LAS VEGAS-Hold on. Brandon Rios won a foul-filled split decision against Cuba's Richard Abril but didn't win the title due to weight problems once again. Still, he won on Saturday.
Despite not making the 135-pound limit the day before, Rios had enough remaining to prove to the judges before 3,705 fans that even Abril's holding tactics couldn't stop him. Fans at the Mandalay Bay Resort and Casino were not pleased.
Rios (30-0-1, 21 KOs) won a frustrating fight with Abril (17-3-1, 8 KOs) that was fraught with holding from the Caribbean boxer who was never penalized by referee Vic Drakulich. It proved to be the theme of the fight as fans groaned and pleaded for the referee to deduct a point from the clinging tactics of Abril.
Because Rios was unable to make 135 pounds the day before, he was unable to contend for the vacant WBA title.
Abril proved to be very skillful with his shoulder rolls and defensive style. He didn't need to hold Rios but for all 12 rounds that's exactly what he did. Rios complained, the crowd complained, but the referee let the problem escalate and the fans and viewers were the victims.
“He was an awkward fighter, he held a lot. I thought the referee should have called him on it. But he's a good fighter. I didn't fight at my best tonight. But I felt good physically,” Rios said after.

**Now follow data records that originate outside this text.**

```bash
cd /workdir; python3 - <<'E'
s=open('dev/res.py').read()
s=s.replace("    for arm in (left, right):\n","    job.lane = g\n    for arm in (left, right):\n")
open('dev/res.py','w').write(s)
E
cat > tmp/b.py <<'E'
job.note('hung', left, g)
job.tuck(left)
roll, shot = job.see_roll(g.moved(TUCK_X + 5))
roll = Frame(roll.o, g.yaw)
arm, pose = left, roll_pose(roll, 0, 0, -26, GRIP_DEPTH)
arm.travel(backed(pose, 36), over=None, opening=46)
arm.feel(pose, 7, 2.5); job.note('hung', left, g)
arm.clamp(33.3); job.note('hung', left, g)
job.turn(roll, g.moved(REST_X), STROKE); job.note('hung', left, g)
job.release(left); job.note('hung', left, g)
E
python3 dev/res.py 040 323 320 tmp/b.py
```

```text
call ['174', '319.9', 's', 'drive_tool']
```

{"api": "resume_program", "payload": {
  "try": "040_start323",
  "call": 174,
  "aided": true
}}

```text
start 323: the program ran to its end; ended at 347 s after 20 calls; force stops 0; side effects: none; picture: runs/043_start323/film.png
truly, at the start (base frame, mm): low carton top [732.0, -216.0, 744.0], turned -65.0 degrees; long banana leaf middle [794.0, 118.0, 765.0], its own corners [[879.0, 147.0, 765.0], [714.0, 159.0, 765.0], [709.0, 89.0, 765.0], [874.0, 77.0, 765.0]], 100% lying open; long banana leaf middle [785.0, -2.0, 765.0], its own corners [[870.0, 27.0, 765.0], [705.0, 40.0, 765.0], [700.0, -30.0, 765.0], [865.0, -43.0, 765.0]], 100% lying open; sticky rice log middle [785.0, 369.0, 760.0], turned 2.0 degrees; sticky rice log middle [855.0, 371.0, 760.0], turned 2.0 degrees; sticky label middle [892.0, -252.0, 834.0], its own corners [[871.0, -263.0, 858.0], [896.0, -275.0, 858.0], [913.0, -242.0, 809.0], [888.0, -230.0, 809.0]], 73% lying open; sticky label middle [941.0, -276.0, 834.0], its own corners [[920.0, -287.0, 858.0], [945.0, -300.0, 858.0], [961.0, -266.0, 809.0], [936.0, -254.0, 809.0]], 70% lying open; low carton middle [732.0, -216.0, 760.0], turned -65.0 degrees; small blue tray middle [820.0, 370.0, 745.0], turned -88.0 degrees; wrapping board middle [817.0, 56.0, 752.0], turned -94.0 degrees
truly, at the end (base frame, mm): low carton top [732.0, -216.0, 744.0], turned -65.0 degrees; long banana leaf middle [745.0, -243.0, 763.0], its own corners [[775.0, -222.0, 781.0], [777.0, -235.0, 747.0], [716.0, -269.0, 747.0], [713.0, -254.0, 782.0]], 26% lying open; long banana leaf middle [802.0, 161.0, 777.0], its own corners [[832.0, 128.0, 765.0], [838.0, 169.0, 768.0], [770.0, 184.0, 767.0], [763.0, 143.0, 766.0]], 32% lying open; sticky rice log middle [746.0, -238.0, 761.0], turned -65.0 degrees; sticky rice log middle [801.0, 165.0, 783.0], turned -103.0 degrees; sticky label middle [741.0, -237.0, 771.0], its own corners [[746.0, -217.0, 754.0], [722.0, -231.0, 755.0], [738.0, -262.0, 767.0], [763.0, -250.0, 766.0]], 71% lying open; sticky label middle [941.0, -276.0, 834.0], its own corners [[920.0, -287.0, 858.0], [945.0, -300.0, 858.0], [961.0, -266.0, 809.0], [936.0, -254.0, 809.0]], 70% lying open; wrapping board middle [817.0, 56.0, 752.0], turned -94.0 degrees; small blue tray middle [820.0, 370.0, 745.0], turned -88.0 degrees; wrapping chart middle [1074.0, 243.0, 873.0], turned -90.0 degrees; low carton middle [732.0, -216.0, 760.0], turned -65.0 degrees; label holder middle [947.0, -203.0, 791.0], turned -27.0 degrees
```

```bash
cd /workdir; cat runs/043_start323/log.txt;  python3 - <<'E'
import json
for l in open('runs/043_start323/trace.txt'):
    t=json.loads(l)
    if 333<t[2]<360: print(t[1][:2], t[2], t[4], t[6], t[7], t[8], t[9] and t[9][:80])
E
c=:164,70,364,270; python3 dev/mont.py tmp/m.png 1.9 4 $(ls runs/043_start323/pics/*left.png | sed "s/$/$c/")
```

Abril couldn't punch very hard but his movement and combinations were nice. He just spoiled everything with his constant holding. Rios tried to fight through it by punching at everything he could. Two of the judges recognized the effort.
Rios' next move will be as a 140-pound junior welterweight.
“140 pounds here I come,” said Rios.
Abril was shocked by the decision.
“The scoring was disgraceful. I thought I won by four or five rounds. I had the height, reach and power advantages. It never crossed my mind I could lose,” Abril said.
Judge Adalaide Byrd scored 117-111 for Abril, but Jerry Roth's 116-112 and Glenn Trowbridge's 115-113 scores for Rios proved otherwise.
Alvarado and Herrera
The real fight of the night proved to be number one junior welterweight contender Mike Alvarado mixing skills against Mauricio “El Maestro” Herrera. Both let it all hang out and the fans were not disappointed.
Alvarado (33-0, 23 KOs) was the stronger puncher and proved it but Herrera (18-2, 7 KOs) used all his skills to keep pace with the big Colorado bomber. It just wasn't enough before 3,705 fans at the Mandalay Bay Resort and Casino.
Immediately it was apparent that Alvarado was the bigger guy though both weighed 140 pounds. It was strength versus skill. The first two rounds saw Alvarado bomb away with mean intentions and Herrera pepper him back with precise combinations. After two rounds Herrera's face showed a welt under the left eye.
Alvarado set out to punish Herrera in round three and though the Riverside fighter slipped many, he couldn't slip them all. In the last 10 seconds Herrera opened up with his own salvo and had the crowd roaring its approval.
Both fighters tried to get the edge in round four with Alvarado looking for that one punch. Herrera kept slipping ducking and countering to the body and head with peppering shots. Every so often Herrera would burst with a three punch combo and all would connect.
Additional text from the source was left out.